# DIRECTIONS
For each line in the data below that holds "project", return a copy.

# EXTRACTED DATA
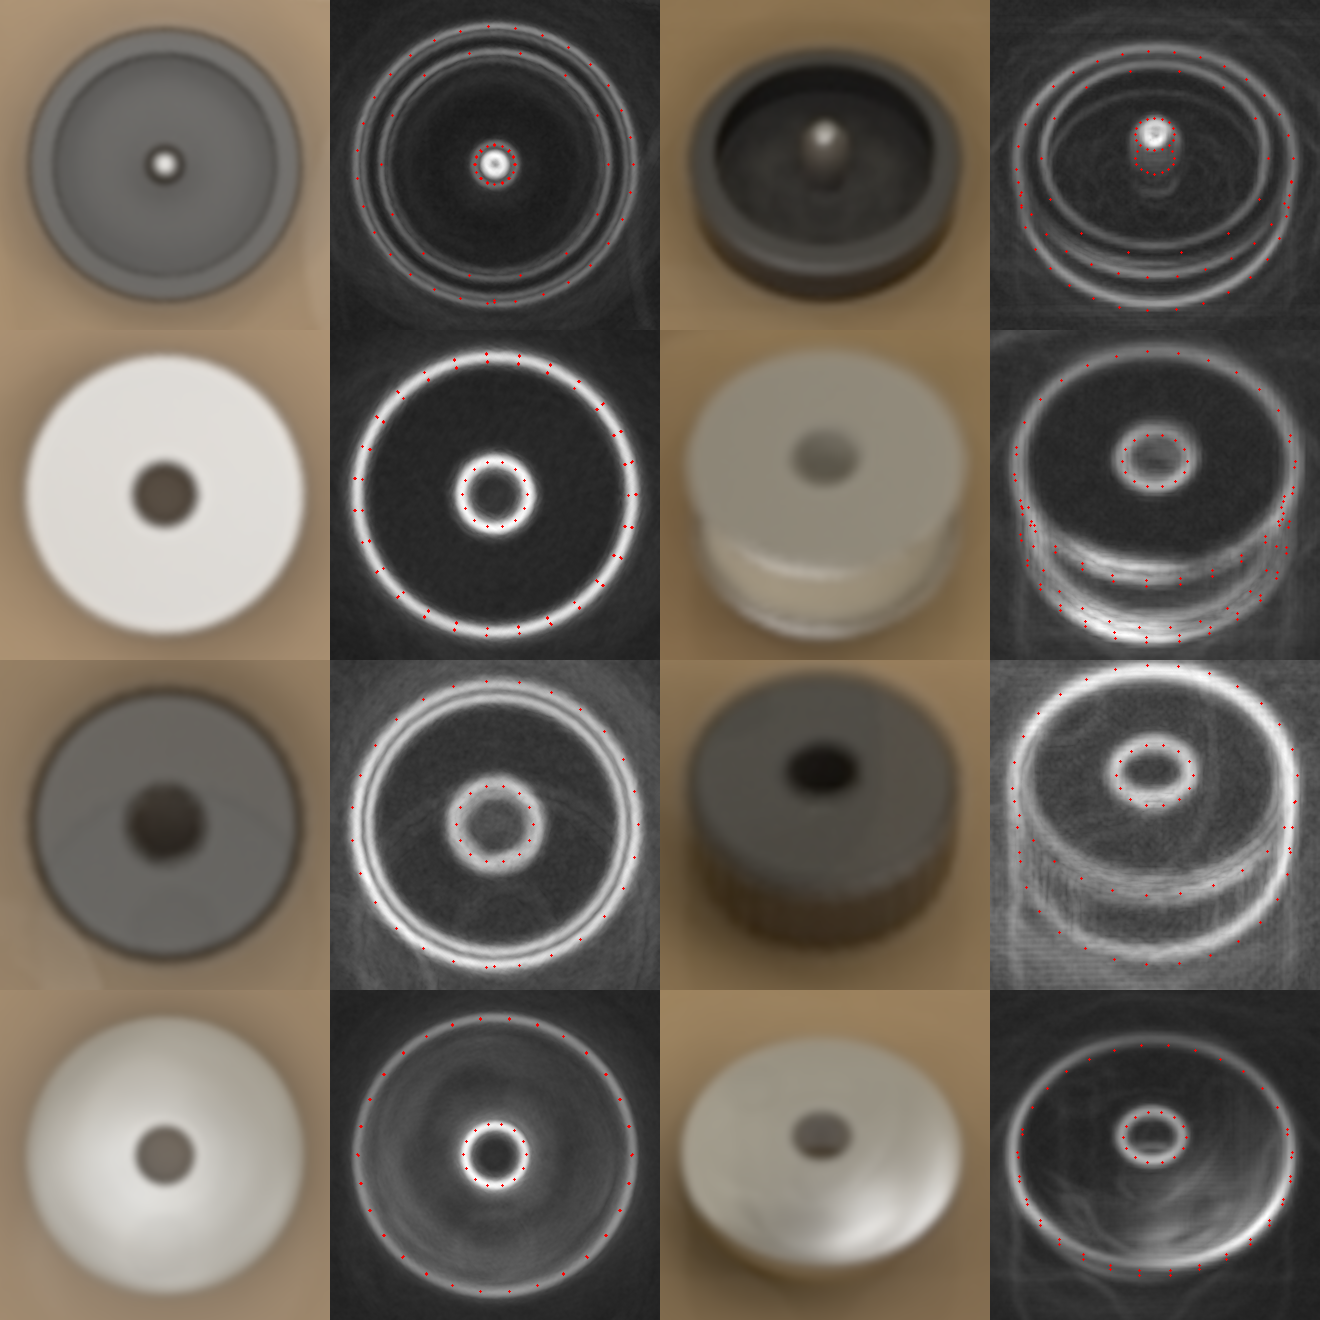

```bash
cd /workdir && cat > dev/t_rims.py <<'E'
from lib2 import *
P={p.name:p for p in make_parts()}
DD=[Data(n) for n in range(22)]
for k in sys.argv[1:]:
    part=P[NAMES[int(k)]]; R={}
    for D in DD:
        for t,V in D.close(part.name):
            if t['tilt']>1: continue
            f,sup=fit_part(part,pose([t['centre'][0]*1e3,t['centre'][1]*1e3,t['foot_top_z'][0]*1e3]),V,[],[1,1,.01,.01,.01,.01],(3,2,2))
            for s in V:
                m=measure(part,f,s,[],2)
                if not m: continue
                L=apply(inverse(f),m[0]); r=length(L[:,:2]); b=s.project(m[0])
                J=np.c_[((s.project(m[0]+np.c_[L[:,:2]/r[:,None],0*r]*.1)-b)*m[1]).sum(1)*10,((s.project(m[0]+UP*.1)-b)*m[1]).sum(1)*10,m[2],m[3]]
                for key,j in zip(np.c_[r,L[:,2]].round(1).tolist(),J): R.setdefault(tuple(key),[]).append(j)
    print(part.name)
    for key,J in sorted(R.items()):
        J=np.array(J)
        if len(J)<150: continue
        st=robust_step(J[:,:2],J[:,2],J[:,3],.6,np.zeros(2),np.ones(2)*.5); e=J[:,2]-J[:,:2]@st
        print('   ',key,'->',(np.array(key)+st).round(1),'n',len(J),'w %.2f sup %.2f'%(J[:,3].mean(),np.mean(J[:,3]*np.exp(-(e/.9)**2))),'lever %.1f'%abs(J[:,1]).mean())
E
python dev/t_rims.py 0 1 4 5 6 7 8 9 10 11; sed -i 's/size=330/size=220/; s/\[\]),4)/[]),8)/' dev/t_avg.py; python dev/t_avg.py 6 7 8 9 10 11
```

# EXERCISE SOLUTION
                L=apply(inverse(f),m[0]); r=length(L[:,:2]); b=s.project(m[0])
                J=np.c_[((s.project(m[0]+np.c_[L[:,:2]/r[:,None],0*r]*.1)-b)*m[1]).sum(1)*10,((s.project(m[0]+UP*.1)-b)*m[1]).sum(1)*10,m[2],m[3]]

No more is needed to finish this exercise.